= Sebastian Ebel =

German businessman

Sebastian Ebel (born 11 March 1963 in Braunschweig) is a German manager and the CEO of TUI Group since October 2022. From 2007 to 2020, he was President of the sports club Eintracht Braunschweig.

==Life==
He completed his Abitur (High school) at the Gauss School in Braunschweig. He then studied economics in Braunschweig and Marburg. He is married, has five children and lives in Braunschweig.
In 1987, Ebel began his professional career as a trainee at Salzgitter AG. After Salzgitter was integrated into the Preussag Group, he was managing director of the Talkline Group. In 1997 he became Head of Telecommunications at VIAG AG in Munich. In 1998, he returned to Preussag Group as a divisional director of the subsidiary Hapag Touristik Union GmbH. In July 1999, Ebel became a member of the board of directors of TUI Deutschland GmbH, which was renamed on 1 January 2003 to TUI Group and belonged to Preussag AG. From January 2001 to 31 August 2006, he was a member of the board of directors of the former Preussag AG, which was renamed to TUI AG in 2002, where he was responsible for the departments of controlling, IT, new media, central purchasing a business travel. After disagreements arose, he left the board of TUI AG on 1 September 2006.
After leaving TUI, he founded Eves Information Technology AG in Braunschweig on 1 January 2007, and became chairman of the supervisory board. He is now the managing director of, the since then founded, Eves Unternehmensberatung GmbH.
Since 15 May 2008, Ebel, as board member, took over the management of category management and controlling at Auto-Teile-Unger, and since 1 October 2008, he has also been responsible for the areas of finance, investor relations, IT and logistics. On 1 October 2009, he gave up the finance department, which he had headed as an interim solution. after his contract with Auto-Teile-Unger expired in April 2011, he moved on to Vodafone Germany as CFO on 1 April 2011, replacing Volker Ruloff. On 1 February 2013, he and his close confidante Felix Joussen returned to TUI AG as "Operating Performance Directors".

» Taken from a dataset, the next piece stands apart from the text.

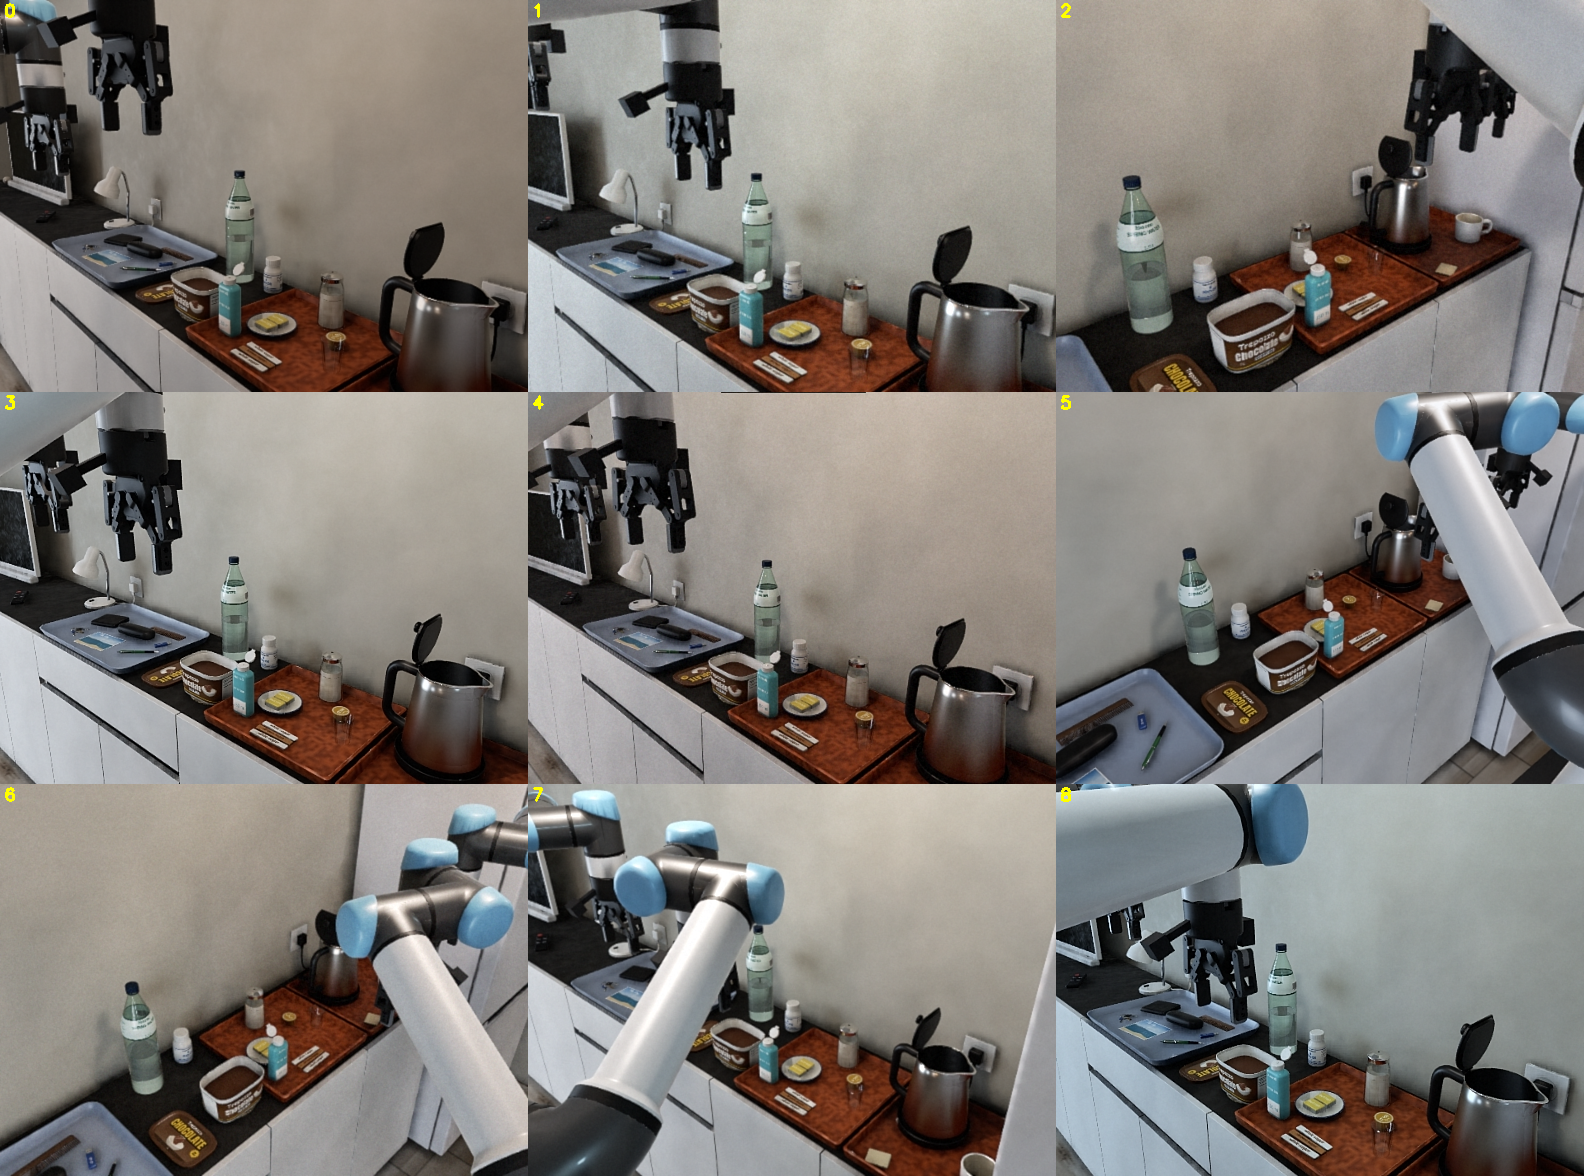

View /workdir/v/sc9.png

==Presidency of Eintracht Braunschweig==
On 3 December 2007, Ebel was unanimously elected to succeed Gerhard Glogowski as President of Eintracht Braunschweig. In addition, he had been chairman of the supervisory board of Eintracht Braunschweig GmbH & Co. KGaA since the company was spun off on 8 April 2008. Together with managing director Soeren Oliver Voigt, he is following a strict consolidation course and is largely responsible for the reduction of old debts (formerly €5 million). Consequently, the club was granted the license for the 2. Bundesliga for the season without any hesitation. In his first term in office, Eintracht Braunschweig managed to get promoted to the 2. Bundesliga six games before the end of the 2010–2011 season. In addition, Ebel campaigned for the expansion and conversion of the Eintracht Stadium. At the AGM on 5 December 2011, he was unanimously re-elected as president. In his second term, Eintracht Braunschweig was promoted to the 1. Bundesliga by the end of the 2012–2013 season. Ebel was once again unanimously re-elected President at the AGM after his second term. On 16 July 2020, Ebel resigned as president of Eintracht Braunschweig.